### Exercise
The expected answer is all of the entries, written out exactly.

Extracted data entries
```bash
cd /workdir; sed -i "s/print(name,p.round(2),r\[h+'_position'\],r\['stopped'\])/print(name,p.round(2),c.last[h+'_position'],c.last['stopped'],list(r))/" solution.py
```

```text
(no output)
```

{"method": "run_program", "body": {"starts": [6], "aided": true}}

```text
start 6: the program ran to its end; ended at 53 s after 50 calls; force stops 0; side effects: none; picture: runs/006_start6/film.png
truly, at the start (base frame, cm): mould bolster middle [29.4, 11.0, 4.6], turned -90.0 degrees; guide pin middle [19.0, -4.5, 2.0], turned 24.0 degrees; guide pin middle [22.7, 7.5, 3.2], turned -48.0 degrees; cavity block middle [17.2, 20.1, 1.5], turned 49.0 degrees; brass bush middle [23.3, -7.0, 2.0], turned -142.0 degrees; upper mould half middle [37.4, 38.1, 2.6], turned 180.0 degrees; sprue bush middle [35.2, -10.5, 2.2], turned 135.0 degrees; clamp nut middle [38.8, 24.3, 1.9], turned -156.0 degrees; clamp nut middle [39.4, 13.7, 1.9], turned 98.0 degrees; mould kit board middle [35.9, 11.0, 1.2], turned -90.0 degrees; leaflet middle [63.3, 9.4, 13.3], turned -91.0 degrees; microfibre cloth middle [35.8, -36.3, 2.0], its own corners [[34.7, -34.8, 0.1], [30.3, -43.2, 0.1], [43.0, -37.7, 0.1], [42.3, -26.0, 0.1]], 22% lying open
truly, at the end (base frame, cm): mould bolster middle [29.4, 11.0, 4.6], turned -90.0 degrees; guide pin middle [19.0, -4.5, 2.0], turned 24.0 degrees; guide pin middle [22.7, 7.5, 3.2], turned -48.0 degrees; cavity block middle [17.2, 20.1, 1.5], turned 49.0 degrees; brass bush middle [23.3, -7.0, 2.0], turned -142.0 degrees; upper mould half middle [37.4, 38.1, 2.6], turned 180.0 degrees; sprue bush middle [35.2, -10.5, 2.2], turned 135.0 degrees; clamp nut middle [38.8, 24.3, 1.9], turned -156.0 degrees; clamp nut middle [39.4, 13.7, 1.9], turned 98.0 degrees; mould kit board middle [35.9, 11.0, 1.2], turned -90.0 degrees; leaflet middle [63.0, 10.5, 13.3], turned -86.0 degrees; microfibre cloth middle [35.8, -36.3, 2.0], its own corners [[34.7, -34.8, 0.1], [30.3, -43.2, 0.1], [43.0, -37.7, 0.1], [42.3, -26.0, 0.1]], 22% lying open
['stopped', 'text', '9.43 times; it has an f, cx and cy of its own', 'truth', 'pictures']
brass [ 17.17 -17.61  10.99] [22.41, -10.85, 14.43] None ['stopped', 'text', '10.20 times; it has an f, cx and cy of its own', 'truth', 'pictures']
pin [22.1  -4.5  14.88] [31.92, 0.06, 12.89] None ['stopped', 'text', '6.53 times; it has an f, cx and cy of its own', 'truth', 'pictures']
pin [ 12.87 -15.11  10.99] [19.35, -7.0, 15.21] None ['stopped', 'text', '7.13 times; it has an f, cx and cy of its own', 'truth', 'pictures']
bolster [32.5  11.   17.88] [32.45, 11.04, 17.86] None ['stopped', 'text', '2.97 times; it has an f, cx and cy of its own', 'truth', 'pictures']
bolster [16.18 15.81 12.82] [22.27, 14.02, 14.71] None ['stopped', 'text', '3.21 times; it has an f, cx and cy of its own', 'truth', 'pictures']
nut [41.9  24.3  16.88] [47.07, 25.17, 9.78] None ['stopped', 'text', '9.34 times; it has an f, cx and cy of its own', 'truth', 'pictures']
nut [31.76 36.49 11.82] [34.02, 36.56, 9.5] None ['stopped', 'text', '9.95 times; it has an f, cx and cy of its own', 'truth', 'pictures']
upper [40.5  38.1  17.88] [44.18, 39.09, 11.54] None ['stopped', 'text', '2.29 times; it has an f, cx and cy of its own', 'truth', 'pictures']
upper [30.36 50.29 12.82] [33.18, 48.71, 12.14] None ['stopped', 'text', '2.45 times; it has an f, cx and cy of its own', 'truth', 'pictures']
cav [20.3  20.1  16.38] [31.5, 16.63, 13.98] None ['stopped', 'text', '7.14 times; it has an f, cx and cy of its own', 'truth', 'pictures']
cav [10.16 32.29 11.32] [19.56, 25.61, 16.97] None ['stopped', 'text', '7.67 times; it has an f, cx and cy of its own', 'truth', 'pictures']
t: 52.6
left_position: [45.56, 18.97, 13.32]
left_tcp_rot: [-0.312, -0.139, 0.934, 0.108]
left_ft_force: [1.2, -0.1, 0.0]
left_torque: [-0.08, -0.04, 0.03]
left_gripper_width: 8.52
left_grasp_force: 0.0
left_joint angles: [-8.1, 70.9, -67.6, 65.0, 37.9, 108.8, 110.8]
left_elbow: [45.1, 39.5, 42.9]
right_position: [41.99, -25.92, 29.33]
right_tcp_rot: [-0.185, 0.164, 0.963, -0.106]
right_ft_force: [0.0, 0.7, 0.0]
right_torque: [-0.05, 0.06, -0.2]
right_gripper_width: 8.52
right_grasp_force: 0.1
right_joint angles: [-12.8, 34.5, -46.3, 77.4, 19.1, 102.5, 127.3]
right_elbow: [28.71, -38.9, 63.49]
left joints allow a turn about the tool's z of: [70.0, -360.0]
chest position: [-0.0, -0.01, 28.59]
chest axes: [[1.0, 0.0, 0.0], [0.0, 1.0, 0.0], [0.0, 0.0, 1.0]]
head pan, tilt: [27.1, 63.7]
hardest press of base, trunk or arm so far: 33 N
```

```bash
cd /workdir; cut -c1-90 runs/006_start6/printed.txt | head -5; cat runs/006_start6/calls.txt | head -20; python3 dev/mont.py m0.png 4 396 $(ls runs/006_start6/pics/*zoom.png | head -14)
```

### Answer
```bash
cd /workdir; sed -i "s/print(name,p.round(2),r\[h+'_position'\],r\['stopped'\])/print(name,p.round(2),c.last[h+'_position'],c.last['stopped'],list(r))/" solution.py
```

```text
(no output)
```

{"method": "run_program", "body": {"starts": [6], "aided": true}}

```text
start 6: the program ran to its end; ended at 53 s after 50 calls; force stops 0; side effects: none; picture: runs/006_start6/film.png
truly, at the start (base frame, cm): mould bolster middle [29.4, 11.0, 4.6], turned -90.0 degrees; guide pin middle [19.0, -4.5, 2.0], turned 24.0 degrees; guide pin middle [22.7, 7.5, 3.2], turned -48.0 degrees; cavity block middle [17.2, 20.1, 1.5], turned 49.0 degrees; brass bush middle [23.3, -7.0, 2.0], turned -142.0 degrees; upper mould half middle [37.4, 38.1, 2.6], turned 180.0 degrees; sprue bush middle [35.2, -10.5, 2.2], turned 135.0 degrees; clamp nut middle [38.8, 24.3, 1.9], turned -156.0 degrees; clamp nut middle [39.4, 13.7, 1.9], turned 98.0 degrees; mould kit board middle [35.9, 11.0, 1.2], turned -90.0 degrees; leaflet middle [63.3, 9.4, 13.3], turned -91.0 degrees; microfibre cloth middle [35.8, -36.3, 2.0], its own corners [[34.7, -34.8, 0.1], [30.3, -43.2, 0.1], [43.0, -37.7, 0.1], [42.3, -26.0, 0.1]], 22% lying open
truly, at the end (base frame, cm): mould bolster middle [29.4, 11.0, 4.6], turned -90.0 degrees; guide pin middle [19.0, -4.5, 2.0], turned 24.0 degrees; guide pin middle [22.7, 7.5, 3.2], turned -48.0 degrees; cavity block middle [17.2, 20.1, 1.5], turned 49.0 degrees; brass bush middle [23.3, -7.0, 2.0], turned -142.0 degrees; upper mould half middle [37.4, 38.1, 2.6], turned 180.0 degrees; sprue bush middle [35.2, -10.5, 2.2], turned 135.0 degrees; clamp nut middle [38.8, 24.3, 1.9], turned -156.0 degrees; clamp nut middle [39.4, 13.7, 1.9], turned 98.0 degrees; mould kit board middle [35.9, 11.0, 1.2], turned -90.0 degrees; leaflet middle [63.0, 10.5, 13.3], turned -86.0 degrees; microfibre cloth middle [35.8, -36.3, 2.0], its own corners [[34.7, -34.8, 0.1], [30.3, -43.2, 0.1], [43.0, -37.7, 0.1], [42.3, -26.0, 0.1]], 22% lying open
['stopped', 'text', '9.43 times; it has an f, cx and cy of its own', 'truth', 'pictures']
brass [ 17.17 -17.61  10.99] [22.41, -10.85, 14.43] None ['stopped', 'text', '10.20 times; it has an f, cx and cy of its own', 'truth', 'pictures']
pin [22.1  -4.5  14.88] [31.92, 0.06, 12.89] None ['stopped', 'text', '6.53 times; it has an f, cx and cy of its own', 'truth', 'pictures']
pin [ 12.87 -15.11  10.99] [19.35, -7.0, 15.21] None ['stopped', 'text', '7.13 times; it has an f, cx and cy of its own', 'truth', 'pictures']
bolster [32.5  11.   17.88] [32.45, 11.04, 17.86] None ['stopped', 'text', '2.97 times; it has an f, cx and cy of its own', 'truth', 'pictures']
bolster [16.18 15.81 12.82] [22.27, 14.02, 14.71] None ['stopped', 'text', '3.21 times; it has an f, cx and cy of its own', 'truth', 'pictures']
nut [41.9  24.3  16.88] [47.07, 25.17, 9.78] None ['stopped', 'text', '9.34 times; it has an f, cx and cy of its own', 'truth', 'pictures']
nut [31.76 36.49 11.82] [34.02, 36.56, 9.5] None ['stopped', 'text', '9.95 times; it has an f, cx and cy of its own', 'truth', 'pictures']
upper [40.5  38.1  17.88] [44.18, 39.09, 11.54] None ['stopped', 'text', '2.29 times; it has an f, cx and cy of its own', 'truth', 'pictures']
upper [30.36 50.29 12.82] [33.18, 48.71, 12.14] None ['stopped', 'text', '2.45 times; it has an f, cx and cy of its own', 'truth', 'pictures']
cav [20.3  20.1  16.38] [31.5, 16.63, 13.98] None ['stopped', 'text', '7.14 times; it has an f, cx and cy of its own', 'truth', 'pictures']
cav [10.16 32.29 11.32] [19.56, 25.61, 16.97] None ['stopped', 'text', '7.67 times; it has an f, cx and cy of its own', 'truth', 'pictures']
t: 52.6
left_position: [45.56, 18.97, 13.32]
left_tcp_rot: [-0.312, -0.139, 0.934, 0.108]
left_ft_force: [1.2, -0.1, 0.0]
left_torque: [-0.08, -0.04, 0.03]
left_gripper_width: 8.52
left_grasp_force: 0.0
left_joint angles: [-8.1, 70.9, -67.6, 65.0, 37.9, 108.8, 110.8]
left_elbow: [45.1, 39.5, 42.9]
right_position: [41.99, -25.92, 29.33]
right_tcp_rot: [-0.185, 0.164, 0.963, -0.106]
right_ft_force: [0.0, 0.7, 0.0]
right_torque: [-0.05, 0.06, -0.2]
right_gripper_width: 8.52
right_grasp_force: 0.1
right_joint angles: [-12.8, 34.5, -46.3, 77.4, 19.1, 102.5, 127.3]
right_elbow: [28.71, -38.9, 63.49]
left joints allow a turn about the tool's z of: [70.0, -360.0]
chest position: [-0.0, -0.01, 28.59]
chest axes: [[1.0, 0.0, 0.0], [0.0, 1.0, 0.0], [0.0, 0.0, 1.0]]
head pan, tilt: [27.1, 63.7]
hardest press of base, trunk or arm so far: 33 N
```

```bash
cd /workdir; cut -c1-90 runs/006_start6/printed.txt | head -5; cat runs/006_start6/calls.txt | head -20; python3 dev/mont.py m0.png 4 396 $(ls runs/006_start6/pics/*zoom.png | head -14)
```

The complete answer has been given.